I shuffle down the busy corridor, other patients peaking out from their curtains, I step into the bathroom across the hall from another pre-op room, I make eye contact with the patient and family in that room. We go under the knife soon, and we wait for our names to be called to finish the booking process. We sign our names on a photo copied, off center form, naming a healthcare representative.
“Just in case something should happen in the OR, this person is responsible for making medical decisions on your behalf.”
I glance at Whitney.
The die is cast.
The stripping of one’s independence leaves one with dependency. In this case, dependency on my wife, who, in that moment, became my caregiver, my power of attorney, and my named beneficiary. Our relationship will not return to the moments prior to my signing of that form, behind a loosely drawn curtain, gowned, exposed, needy, uncertain. This is no longer a relationship on equal footing.

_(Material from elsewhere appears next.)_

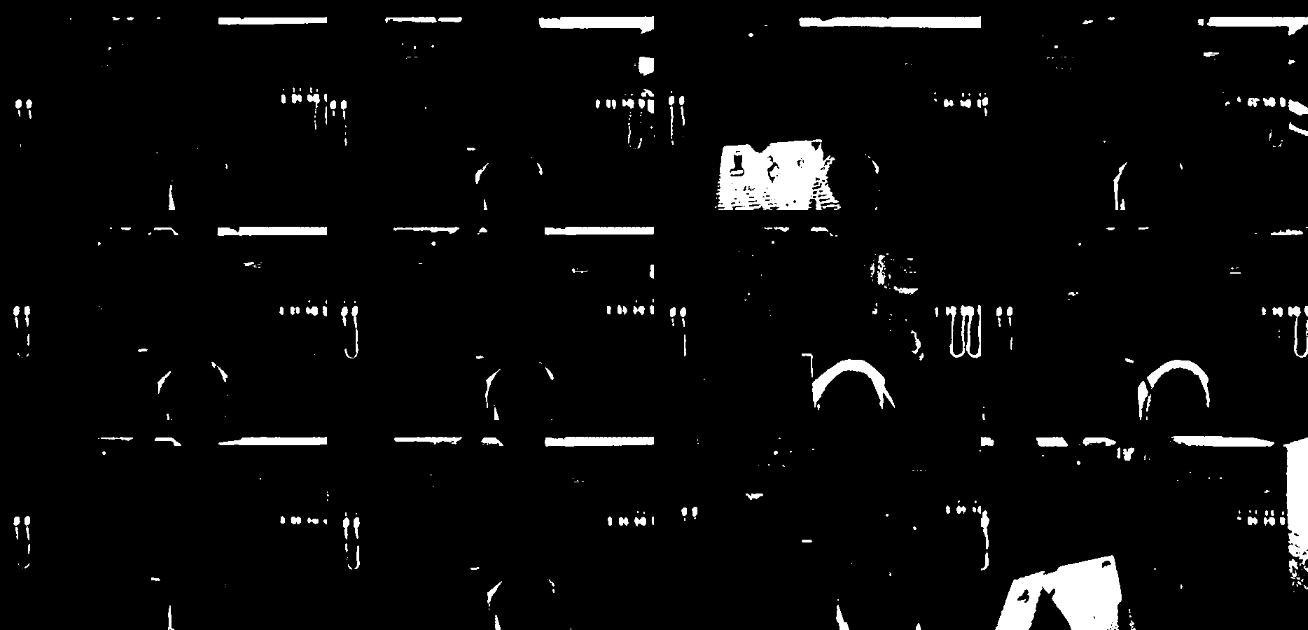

We offer an oath, “In sickness and in health,” and this is an oath of loyalty, of commitment, “like the ring, a circle, that symbolizes love, with no beginning and with no end.” Yet, there is an end for each of us, and unlike the end many of us experience, my end will include slow and steady loss of executive function and my wife, fulfilling her role as caregiver, will be there to assist, and the impact this has on a marriage, even in times of health, is untold.
The arc of inpatient admission is to quickly strip a patient of their independence, to sanitize the handing over of autonomy to the medical professionals, then to methodically reconstruct independence until a patient is discharged. Days later the evidence bag is returned to you. Your hand tremors as you open the bag. You are changed from the person who wore the hoodie into the hospital at 5:00am on May 26, 2016.
The road to recovery is a prison walk with other patients and guards. The guards restrict your diet, your activities, and your visitors. The other patients are shackled with you, and regardless of our identities pre-booking, we are now bonded together, marching toward our release dates. Each of us pines for our independence. We dream of independence. We visualize freedom: to toilet in a private bathroom, to eat what we want, to pull the needles from our arms.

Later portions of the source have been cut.